Maunder minimum, n. The period of low solar activity between 1645–1715, coinciding with the “Little Ice Age,” is named for English astronomer Edward Maunder (1851–1929) who first identified it.

meister, n. The colloquial term appears, usually as the final element in a compound. The 1975 citation in the OED refers to Paul McCartney as a schmaltzmeister.

micromanagement, n. The management style has never been considered a good thing.

near-death, adj. Near-death experiences (also known as symptoms of oxygen deprivation) get their name.  [Aldiboronti has antedated this one to 1973.]

outcall, n. and adj. A prostitute who visits a client at his (or her) home or hotel is said to be performing outcall service. The OED doesn’t have an entry for the antonym, incall, where the client visits the prostitute in her or his home or place of business.

Page Three, n. The semi-nude women appearing on page three of Britain’s Sun tabloid, and later other newspapers, were unimaginatively dubbed page-three girls. Rupert Murdoch is such a classy guy.

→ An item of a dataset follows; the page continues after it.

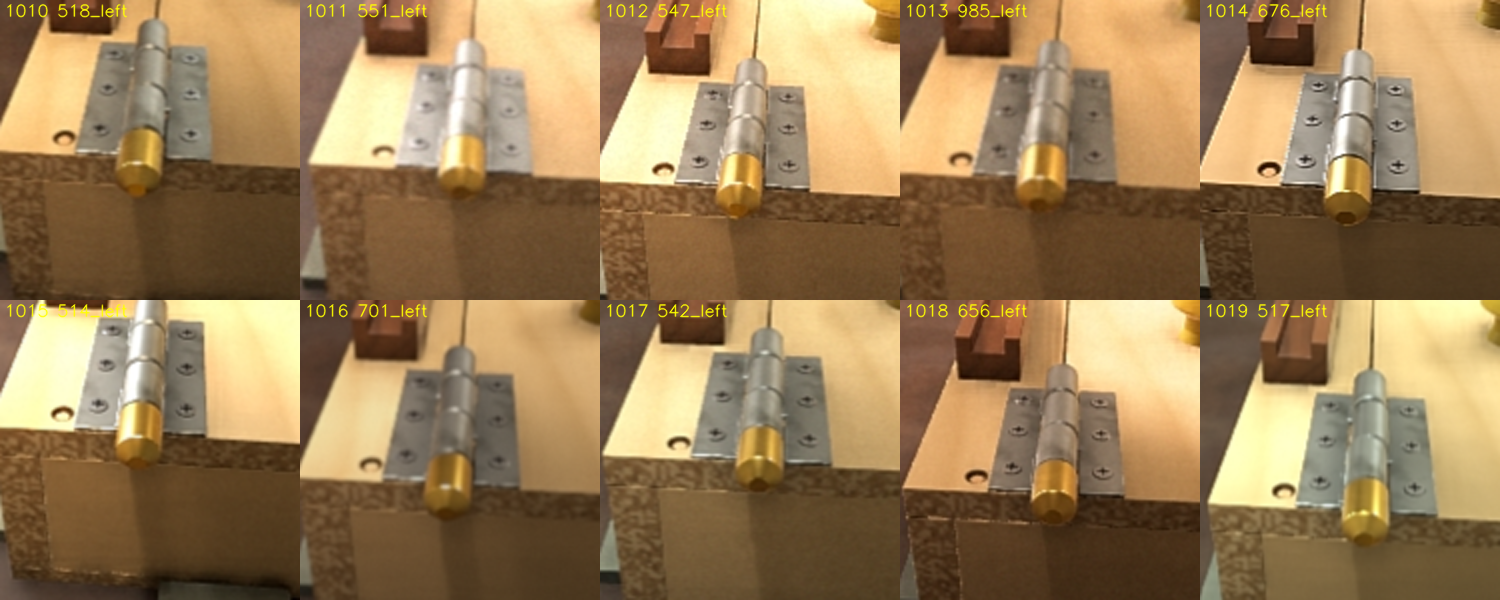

peta-, comb. form In 1975 the International Committee on Weights and Measures (CIPM) assigned the prefix peta- to the power of 1015, a quadrillion. So a petabyte is 1,000 terabytes, which is 1,000,000 gigabytes.

Phong, n. This one is pretty obscure, but since I used to work in computer graphics I’m compelled to include it. In 1975, Bui Trong-Phong published his doctoral dissertation in which he described a model for illuminating three-dimensional objects created in a computer graphics system, giving rise to the term Phong shading.

playlist, n.2 Originally this was radio jargon, but playlists have since gone consumer with the advent of MP3 players.

Post-it, n. The 3M company began marketing Post-it notes in this year.

psychobabble, n. Pretentious misuse of psychological jargon gets a name.

reiki, n. From the Japanese word for “mysterious/miraculous sign,” this form of quackery comes ashore in California in 1975 and makes it big in the alternative medicine scene.

Ripperologist, n. Jack the Ripper enthusiasts give themselves a name.

rope-a-dope, n. This is the name given to the strategy Muhammad Ali used against George Foreman in the 1974 “Rumble in the Jungle,” in which Ali assumed a protective stance, using the ropes surrounding the ring as a support, allowing Foreman to tire himself out by striking Ali with ineffective blows.

set-top, adj. Usually found in the phrase set-top box, which refers to a standalone decoder that allows analog television to display a digital signal, the adjective can be applied to any number of television accessories.

underperform, v. A business jargon term referring to investments and companies that don’t do as well as expected.

Vuitton, n. Designer Louis Vuitton began making luggage and other products back in the nineteenth century, but it isn’t until the 1970s that the name makes its mark. The name Louis Vuitton was trademarked in the United States in 1976.

wetware, n. Computer scientist begin to speculate on how to use chemicals to perform arithmetic operations and jocularly extend the word wetware to refer to the human brain.

womyn, n. Feminists create this alternative spelling of women, excising the men.

These words are taken from the Oxford English Dictionary, based on that dictionary’s earliest citation for that word. Of course, that does not necessarily mean the word was coined in the given year; it only means that is the earliest date the big dictionary has for the word. In many cases, these words can and have been antedated. My selection is not scientific or systematic; it is based on what I think is interesting; sometimes they are words that appear earlier or later than I would have thought; others have a particular historical affiliation for that year or represent some historical trend; and others are just odd words. I’m avoiding back-formations and variations on existing words. Again, be warned that the coining of a word does not necessarily coincide with the invention of a concept. Often, there will be older words that express the same sense.